Le encantaba coquetear de madrugada con hombres adinerados, independientemente de buen o mal ver. Reír con ellos y jugar a sus juegos y dejarse obsequiar. Aceptar una invitación cualquiera, algo de compañía o un sencillo viaje. Por eso, cuando descubrió la pequeña arruga entre las cejas, su mundo se vino abajo y detrás, pensó, su vida entera. Aquella arruga en la frente, tal y como le había salido, confería a su rostro una expresión ciertamente adusta y preocupada, opuesta por completo al espíritu alegre, mundano e intrascendente que es prioritario exhibir en el ambiente nocturno al que se jactaba en pertenecer. Martina se hubiera podido morir allí mismo; desmayarse como poco delante del espejo, entre la pila y la ducha. Pero no hizo ni lo uno, ni lo otro. Se apoyó con fuerza en el lavabo, después en el toallero y luego en el pequeño mueble de acero inoxidable y metacrilato, donde guardaba todas sus cosas. Alcanzó la ventana con dificultad y la abrió de par en par. Se aflojó el fular de seda natural, acercó la cabeza y respiró cerrando los ojos y abriendo las aletas de la nariz.
La ciudad estaba ya efectuando el cambio. Unos de sus habitantes comenzaban a retirarse después del trabajo y otros iban terminando de acicalarse para la noche. Y una infinidad de luces, de distintos colores, iban apareciendo aleatoriamente en las fachadas de los edificios que Martina contemplaba desde la pequeña ventana rectangular de su cuarto de baño.
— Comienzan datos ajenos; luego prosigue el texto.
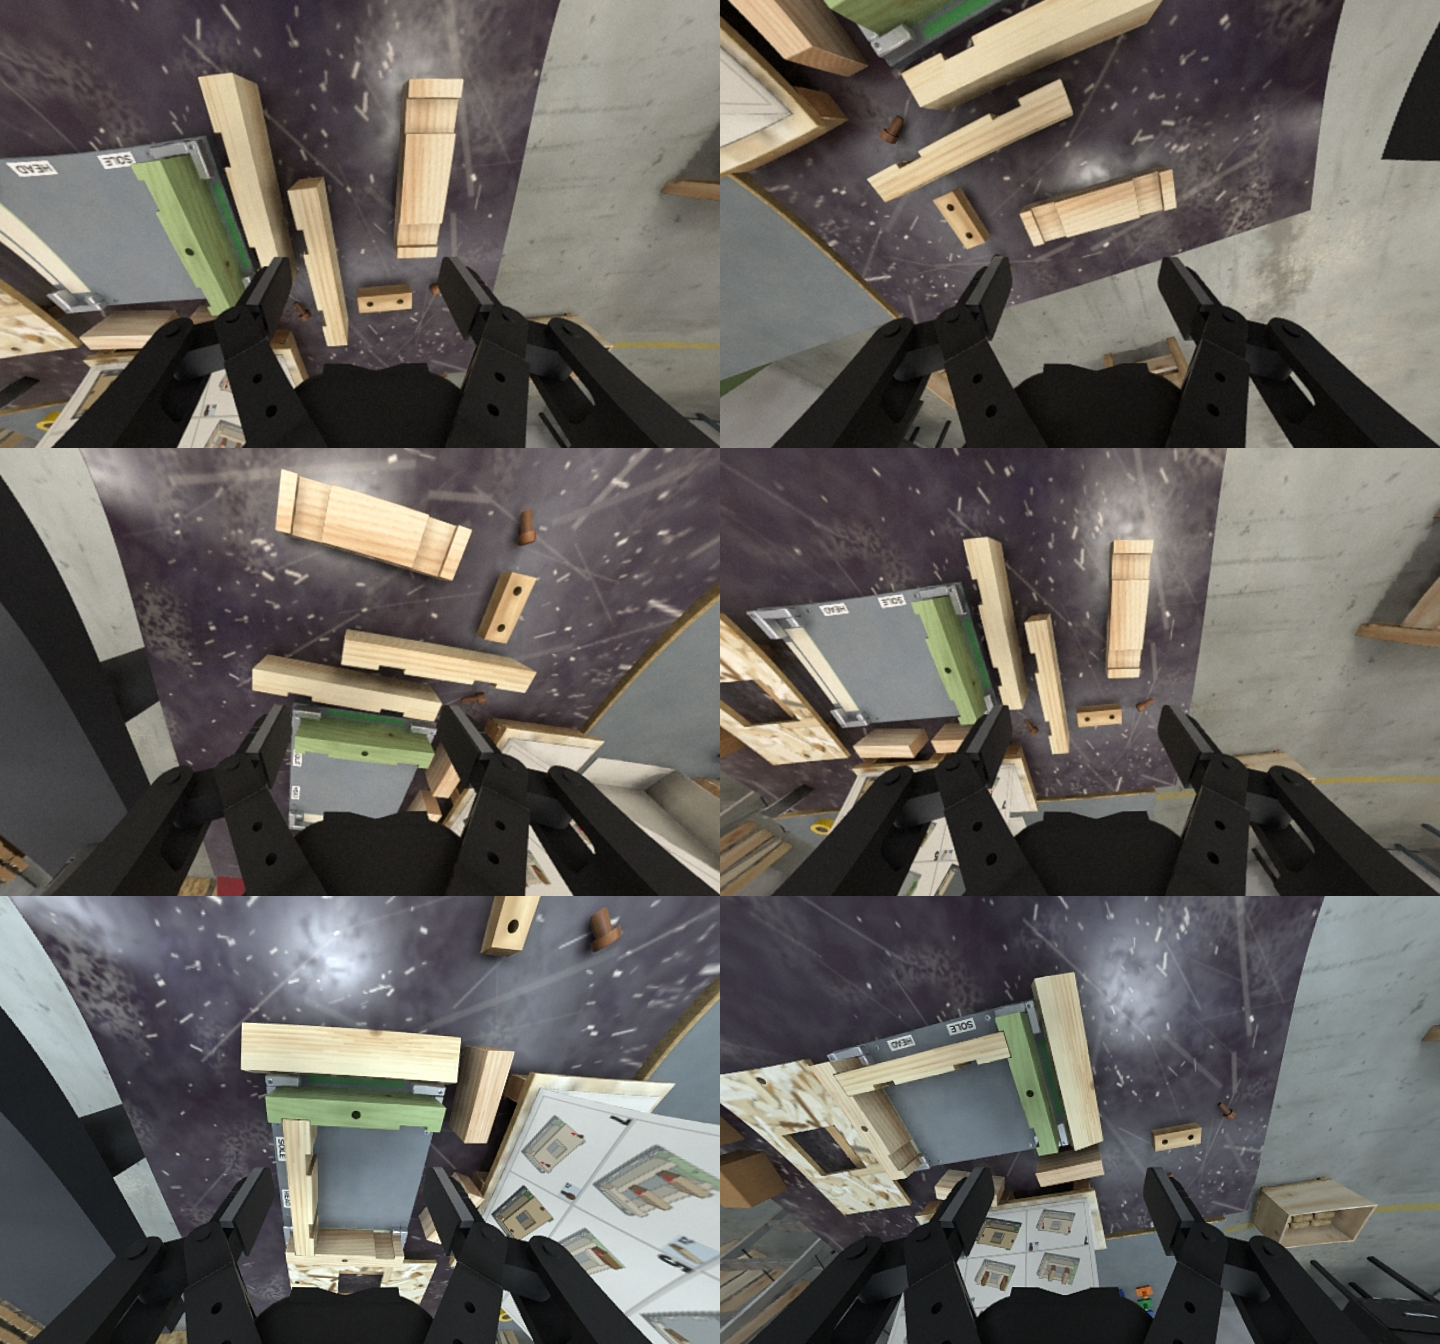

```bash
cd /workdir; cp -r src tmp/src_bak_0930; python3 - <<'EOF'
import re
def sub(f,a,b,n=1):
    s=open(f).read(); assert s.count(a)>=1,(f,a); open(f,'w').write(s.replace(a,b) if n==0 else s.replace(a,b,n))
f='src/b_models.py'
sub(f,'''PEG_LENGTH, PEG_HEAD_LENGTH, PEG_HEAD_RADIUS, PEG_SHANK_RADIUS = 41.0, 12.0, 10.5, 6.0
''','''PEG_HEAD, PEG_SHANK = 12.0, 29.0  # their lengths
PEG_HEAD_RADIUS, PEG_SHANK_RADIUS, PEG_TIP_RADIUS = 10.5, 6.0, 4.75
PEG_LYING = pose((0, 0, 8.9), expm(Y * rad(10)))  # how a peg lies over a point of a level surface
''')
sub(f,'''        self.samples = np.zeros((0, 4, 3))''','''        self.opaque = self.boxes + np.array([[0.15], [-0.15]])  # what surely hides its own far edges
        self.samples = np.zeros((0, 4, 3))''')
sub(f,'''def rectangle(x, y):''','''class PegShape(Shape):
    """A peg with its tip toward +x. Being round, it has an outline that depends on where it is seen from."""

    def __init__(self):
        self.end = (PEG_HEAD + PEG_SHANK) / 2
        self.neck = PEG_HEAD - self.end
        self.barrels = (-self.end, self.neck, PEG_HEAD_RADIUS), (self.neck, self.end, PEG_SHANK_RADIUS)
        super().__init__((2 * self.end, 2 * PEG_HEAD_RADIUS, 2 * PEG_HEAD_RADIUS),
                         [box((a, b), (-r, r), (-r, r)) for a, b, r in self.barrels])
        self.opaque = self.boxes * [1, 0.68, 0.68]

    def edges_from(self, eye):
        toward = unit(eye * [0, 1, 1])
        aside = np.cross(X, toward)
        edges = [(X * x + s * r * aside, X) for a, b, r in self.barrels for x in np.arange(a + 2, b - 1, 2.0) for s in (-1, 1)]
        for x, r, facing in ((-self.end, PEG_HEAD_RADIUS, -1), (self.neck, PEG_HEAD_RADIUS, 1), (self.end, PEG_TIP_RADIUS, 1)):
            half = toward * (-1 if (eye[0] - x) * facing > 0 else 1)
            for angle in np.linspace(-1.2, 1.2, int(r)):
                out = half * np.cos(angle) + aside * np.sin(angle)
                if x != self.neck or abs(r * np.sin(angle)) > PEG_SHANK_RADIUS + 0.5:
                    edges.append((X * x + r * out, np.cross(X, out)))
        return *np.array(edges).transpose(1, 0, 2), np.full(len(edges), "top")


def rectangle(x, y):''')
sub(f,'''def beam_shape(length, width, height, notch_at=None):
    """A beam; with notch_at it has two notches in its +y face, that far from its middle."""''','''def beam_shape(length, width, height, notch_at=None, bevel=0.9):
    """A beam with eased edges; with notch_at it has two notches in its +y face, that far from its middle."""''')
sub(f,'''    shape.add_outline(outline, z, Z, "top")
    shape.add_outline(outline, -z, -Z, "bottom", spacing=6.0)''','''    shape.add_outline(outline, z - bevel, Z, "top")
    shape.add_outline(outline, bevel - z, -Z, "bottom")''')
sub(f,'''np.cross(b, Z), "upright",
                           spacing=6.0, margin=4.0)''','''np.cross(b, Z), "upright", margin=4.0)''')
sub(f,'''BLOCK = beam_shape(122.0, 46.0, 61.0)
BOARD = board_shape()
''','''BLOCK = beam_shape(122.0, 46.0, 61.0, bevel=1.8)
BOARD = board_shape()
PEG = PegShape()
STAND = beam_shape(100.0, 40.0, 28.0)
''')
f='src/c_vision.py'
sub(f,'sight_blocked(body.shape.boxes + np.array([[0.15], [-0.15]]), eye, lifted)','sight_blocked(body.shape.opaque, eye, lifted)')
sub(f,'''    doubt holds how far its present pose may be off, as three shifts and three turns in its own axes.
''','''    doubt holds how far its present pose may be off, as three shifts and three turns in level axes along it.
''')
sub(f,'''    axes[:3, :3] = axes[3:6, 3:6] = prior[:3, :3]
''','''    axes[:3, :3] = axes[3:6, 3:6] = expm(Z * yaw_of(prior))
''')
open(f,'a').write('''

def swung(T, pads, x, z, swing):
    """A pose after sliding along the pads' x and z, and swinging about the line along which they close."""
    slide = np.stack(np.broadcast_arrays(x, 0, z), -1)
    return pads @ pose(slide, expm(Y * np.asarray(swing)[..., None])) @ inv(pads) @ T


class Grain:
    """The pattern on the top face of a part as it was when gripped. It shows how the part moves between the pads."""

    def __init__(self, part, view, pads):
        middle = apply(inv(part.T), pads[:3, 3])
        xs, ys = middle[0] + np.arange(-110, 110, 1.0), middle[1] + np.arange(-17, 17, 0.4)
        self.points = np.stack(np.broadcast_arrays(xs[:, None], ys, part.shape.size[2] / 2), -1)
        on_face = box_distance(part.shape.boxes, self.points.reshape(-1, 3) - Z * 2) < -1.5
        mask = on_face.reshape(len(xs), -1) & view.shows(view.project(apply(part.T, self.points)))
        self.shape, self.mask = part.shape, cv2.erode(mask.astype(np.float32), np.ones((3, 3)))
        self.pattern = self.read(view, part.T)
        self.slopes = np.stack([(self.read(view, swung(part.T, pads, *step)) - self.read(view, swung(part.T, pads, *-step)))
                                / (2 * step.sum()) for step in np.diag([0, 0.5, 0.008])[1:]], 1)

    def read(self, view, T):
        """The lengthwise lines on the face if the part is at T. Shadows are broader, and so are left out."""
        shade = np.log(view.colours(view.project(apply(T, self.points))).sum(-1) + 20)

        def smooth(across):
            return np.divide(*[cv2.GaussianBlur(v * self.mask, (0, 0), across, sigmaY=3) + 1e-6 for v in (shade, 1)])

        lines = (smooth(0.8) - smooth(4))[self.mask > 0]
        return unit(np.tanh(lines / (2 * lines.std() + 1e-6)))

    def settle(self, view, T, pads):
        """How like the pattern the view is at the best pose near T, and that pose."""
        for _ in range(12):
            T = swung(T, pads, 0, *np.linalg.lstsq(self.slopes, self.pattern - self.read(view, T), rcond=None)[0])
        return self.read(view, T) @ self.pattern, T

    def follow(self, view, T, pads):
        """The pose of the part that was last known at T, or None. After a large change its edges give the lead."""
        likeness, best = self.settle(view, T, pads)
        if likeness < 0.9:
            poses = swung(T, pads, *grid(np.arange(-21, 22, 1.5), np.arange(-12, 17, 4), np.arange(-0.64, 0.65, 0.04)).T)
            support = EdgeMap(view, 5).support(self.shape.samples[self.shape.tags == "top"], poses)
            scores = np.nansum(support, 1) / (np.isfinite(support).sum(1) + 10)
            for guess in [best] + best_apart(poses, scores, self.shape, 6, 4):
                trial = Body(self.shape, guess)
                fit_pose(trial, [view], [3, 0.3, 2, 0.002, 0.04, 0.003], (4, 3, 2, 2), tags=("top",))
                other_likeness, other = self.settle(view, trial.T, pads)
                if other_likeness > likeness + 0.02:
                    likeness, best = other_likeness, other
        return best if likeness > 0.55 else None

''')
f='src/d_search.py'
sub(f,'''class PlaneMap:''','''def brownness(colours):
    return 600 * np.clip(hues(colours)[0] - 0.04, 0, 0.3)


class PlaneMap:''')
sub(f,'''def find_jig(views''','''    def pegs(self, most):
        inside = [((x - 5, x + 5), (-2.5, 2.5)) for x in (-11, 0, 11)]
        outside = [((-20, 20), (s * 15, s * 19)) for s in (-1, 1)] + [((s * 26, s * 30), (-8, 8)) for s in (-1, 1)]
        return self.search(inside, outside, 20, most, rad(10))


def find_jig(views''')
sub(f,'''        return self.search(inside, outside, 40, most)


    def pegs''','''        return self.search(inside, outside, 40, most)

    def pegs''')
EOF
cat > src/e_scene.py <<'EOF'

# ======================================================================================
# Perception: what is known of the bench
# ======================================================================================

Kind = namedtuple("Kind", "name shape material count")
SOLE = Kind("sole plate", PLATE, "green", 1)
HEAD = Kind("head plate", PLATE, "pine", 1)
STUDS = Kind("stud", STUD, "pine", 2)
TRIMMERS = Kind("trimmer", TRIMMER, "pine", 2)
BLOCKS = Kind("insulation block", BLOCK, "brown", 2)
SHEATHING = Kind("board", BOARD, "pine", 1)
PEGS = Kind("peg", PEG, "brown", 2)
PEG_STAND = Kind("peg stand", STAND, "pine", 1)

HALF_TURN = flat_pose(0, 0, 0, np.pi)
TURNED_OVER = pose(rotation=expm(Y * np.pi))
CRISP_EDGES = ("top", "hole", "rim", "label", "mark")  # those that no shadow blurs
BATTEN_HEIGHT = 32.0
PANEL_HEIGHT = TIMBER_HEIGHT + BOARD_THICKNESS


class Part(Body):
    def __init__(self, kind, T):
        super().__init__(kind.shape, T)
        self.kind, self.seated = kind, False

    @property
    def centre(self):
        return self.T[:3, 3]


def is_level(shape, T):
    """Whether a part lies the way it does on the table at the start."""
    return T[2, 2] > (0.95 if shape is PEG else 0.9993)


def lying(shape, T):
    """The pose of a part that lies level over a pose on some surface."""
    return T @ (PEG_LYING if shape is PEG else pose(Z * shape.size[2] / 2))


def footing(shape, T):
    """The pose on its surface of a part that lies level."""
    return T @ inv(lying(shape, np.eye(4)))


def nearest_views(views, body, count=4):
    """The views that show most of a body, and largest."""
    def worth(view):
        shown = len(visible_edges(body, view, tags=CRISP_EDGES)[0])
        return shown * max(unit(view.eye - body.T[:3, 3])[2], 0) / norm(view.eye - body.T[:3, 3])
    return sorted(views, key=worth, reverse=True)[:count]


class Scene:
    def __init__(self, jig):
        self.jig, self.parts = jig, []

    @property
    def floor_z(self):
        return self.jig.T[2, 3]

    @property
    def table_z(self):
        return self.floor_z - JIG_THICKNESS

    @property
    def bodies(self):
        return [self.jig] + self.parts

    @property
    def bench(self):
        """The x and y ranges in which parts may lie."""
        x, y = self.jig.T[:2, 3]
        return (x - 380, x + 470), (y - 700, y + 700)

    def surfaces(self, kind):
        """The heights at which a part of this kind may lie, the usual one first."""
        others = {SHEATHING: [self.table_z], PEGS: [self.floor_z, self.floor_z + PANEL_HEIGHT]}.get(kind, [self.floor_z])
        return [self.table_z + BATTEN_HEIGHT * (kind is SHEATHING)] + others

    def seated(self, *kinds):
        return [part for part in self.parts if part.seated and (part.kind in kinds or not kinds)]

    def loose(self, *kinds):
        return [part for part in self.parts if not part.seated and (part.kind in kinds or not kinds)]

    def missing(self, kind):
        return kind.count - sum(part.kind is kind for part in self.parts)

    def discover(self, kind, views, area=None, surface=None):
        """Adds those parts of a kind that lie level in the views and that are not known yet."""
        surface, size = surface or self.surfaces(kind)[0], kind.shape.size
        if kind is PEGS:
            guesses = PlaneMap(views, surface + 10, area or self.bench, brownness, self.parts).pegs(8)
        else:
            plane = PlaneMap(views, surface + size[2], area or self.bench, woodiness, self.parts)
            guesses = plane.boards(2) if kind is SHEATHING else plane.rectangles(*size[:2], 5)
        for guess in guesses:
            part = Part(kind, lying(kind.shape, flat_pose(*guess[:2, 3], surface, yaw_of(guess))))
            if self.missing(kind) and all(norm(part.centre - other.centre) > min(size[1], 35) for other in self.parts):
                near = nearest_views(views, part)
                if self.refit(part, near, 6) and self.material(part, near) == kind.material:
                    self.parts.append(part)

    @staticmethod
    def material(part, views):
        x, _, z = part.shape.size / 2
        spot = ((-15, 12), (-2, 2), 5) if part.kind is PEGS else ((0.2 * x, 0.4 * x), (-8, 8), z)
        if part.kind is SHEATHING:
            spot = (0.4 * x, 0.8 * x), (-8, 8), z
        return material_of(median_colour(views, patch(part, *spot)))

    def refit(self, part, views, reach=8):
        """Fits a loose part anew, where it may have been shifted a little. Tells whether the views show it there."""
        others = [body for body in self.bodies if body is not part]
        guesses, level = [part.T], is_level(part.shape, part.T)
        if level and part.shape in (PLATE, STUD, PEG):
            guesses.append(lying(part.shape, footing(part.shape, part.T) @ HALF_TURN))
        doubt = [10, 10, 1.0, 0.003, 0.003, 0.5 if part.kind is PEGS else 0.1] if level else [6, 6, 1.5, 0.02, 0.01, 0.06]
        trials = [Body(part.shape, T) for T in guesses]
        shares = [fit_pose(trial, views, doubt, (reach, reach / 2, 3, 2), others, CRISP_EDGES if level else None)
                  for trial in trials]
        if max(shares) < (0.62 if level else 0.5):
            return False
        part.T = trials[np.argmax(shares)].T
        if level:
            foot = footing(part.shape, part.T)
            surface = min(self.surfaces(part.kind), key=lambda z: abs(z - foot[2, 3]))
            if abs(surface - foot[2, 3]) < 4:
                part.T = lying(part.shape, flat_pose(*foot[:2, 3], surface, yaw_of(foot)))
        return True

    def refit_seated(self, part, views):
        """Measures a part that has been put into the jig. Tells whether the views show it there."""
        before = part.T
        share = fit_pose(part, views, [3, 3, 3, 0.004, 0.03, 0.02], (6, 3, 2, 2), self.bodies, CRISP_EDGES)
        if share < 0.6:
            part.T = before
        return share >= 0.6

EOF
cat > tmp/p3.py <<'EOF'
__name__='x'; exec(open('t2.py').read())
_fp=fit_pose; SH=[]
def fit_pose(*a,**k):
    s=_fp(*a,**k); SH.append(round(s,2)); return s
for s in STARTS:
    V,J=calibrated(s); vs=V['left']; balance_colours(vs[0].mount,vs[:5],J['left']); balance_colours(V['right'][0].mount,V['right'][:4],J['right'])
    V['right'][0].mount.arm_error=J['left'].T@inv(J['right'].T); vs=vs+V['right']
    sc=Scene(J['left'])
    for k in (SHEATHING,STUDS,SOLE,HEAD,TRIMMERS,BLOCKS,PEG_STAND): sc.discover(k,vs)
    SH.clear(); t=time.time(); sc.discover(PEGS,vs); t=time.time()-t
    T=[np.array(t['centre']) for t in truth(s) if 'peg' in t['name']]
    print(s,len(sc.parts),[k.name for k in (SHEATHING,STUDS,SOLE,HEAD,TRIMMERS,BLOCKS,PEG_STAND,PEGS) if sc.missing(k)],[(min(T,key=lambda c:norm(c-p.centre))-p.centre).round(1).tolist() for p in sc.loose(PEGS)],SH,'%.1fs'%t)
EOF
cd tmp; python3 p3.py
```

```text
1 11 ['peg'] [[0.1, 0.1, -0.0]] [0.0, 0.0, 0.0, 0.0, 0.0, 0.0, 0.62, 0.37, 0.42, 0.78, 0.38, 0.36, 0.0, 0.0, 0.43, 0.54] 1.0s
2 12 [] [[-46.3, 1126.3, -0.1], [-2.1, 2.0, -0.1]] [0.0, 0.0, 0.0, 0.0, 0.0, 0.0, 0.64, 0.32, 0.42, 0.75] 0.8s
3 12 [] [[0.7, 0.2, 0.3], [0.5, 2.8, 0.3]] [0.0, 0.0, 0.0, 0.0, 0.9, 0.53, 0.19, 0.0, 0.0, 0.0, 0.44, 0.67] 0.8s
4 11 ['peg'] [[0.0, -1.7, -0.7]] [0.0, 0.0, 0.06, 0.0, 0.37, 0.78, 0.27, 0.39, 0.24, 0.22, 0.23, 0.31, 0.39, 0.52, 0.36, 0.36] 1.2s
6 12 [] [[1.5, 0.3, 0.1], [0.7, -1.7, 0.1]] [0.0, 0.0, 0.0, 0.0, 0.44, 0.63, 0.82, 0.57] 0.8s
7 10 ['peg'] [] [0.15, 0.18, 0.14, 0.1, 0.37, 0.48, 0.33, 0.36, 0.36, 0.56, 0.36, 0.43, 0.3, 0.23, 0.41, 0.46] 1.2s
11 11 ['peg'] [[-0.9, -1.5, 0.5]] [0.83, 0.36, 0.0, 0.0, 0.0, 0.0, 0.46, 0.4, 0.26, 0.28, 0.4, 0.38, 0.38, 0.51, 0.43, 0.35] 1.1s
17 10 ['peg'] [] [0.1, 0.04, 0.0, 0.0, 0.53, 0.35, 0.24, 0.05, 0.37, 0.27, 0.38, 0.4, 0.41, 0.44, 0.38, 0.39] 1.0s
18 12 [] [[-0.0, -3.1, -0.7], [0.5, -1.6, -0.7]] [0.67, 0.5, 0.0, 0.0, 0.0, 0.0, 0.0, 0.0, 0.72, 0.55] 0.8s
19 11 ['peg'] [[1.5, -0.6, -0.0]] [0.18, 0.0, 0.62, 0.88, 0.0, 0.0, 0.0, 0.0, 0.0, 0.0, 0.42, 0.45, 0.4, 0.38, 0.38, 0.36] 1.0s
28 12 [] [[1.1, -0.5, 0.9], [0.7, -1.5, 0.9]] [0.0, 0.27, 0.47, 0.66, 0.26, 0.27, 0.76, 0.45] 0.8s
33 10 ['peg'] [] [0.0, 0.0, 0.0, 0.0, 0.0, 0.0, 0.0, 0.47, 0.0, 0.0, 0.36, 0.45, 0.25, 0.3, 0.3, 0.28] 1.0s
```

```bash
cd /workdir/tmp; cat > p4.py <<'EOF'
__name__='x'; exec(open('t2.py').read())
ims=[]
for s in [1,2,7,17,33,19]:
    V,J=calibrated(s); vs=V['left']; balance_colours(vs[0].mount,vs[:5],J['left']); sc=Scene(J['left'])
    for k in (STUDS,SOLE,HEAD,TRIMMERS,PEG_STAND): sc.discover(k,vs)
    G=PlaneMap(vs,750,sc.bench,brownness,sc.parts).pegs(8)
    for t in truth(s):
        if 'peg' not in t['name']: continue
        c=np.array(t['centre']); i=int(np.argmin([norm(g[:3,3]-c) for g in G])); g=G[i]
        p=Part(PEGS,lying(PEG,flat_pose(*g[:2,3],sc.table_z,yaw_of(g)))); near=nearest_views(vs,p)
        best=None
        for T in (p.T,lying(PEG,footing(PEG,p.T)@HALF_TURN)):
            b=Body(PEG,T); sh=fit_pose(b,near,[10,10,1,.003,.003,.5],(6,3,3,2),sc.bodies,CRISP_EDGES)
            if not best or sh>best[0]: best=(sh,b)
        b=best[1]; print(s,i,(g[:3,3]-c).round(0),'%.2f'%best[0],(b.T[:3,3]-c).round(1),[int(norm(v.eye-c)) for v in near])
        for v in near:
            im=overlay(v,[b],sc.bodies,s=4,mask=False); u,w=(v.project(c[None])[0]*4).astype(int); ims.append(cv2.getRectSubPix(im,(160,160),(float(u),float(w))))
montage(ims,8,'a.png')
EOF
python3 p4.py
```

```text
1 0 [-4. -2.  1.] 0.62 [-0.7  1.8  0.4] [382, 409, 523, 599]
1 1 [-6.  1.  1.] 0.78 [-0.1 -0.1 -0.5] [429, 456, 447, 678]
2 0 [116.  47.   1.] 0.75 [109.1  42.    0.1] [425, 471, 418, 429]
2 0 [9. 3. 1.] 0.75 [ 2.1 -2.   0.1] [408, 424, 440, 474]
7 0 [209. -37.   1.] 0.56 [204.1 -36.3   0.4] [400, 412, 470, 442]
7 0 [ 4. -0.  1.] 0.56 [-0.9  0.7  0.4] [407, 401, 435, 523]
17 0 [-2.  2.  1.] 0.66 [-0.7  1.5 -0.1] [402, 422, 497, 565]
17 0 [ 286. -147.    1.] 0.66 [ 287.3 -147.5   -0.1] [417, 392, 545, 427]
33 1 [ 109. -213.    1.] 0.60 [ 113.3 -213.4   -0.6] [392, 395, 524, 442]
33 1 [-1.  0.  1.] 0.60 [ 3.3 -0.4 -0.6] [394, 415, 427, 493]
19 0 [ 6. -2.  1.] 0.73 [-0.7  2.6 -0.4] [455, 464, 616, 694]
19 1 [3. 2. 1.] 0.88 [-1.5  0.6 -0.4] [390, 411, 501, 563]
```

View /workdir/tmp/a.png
Él también salió como cada noche. Sin arreglarse siquiera. Con todo dispuesto. Siguiendo un instinto antiguo y rancio que guiaba sus actos y movimientos.
De alguna manera se sabía descendiente de todos aquellos que, siglos atrás, fueron siendo adiestrados para limpiar los campos de arroz y las acequias de las huertas. Cada noche, como antes hicieron sus padres y sus abuelos y los abuelos de sus abuelos, despierta de su letargo diurno y extiende las alas negras, se descuelga, inicia el vuelo y sale a la calle.
Vuela raso.
Sabe lo que tiene que hacer y lo hace. Sin más. Sin darle vueltas.
Pero algo está cambiando y la ciudad ya no es la misma.
De generación en generación, él y los suyos han ido eliminando los insectos de los humedales donde crece el arroz y las huertas de alrededor. Pero... todo va cambiando muy deprisa y el agua escasea, los huertos desaparecen y las pocas acequias que aún se adentran en la ciudad fueron cubiertas hace tiempo.
Y luego están los estorninos que tomaron las calles del centro… y las campañas de desinsectación que emprende la concejalía de sanidad en cada nueva temporada…
Él se resiste a cambiar. No sabe hacerlo ni quiere hacerlo. En sus genes lleva impreso el recuerdo aprendido con el paso de los tiempos. Lleva muy adentro la esencia de campos verdes y albuferas, heráldicas blasonadas de nobles y leales tierras, y escudos seculares. Sin pretenderlo recuerda con cada nuevo aleteo viejas leyendas que cuentan antiguas historias, como la de aquel murciélago que llegó a enamorarse del dragón del yelmo del rey Don Jaime y que aún se puede ver en lo alto de la Señera...
Debería adaptarse y ceder... pero le cuesta...
El mes pasado, uno llegado del este le enseñó las maneras de otras tierras … pero él se niega a aceptarlo y a dejar de hacer lo que siempre ha hecho; como lo hicieron sus padres y sus abuelos y los abuelos de sus abuelos...
Pero… ¿cuanto podrá aguantar?


También a Martina le cuesta cambiar y adaptarse. Por eso, cada anochecer, después de levantarse y antes de salir, de nuevo, a la calle, se pasa un buen rato intentando ocultar la arruga del entrecejo que le salió el otro día.

Es tarde. Más tarde de lo habitual. La luna cubre las calles de un brillo especial.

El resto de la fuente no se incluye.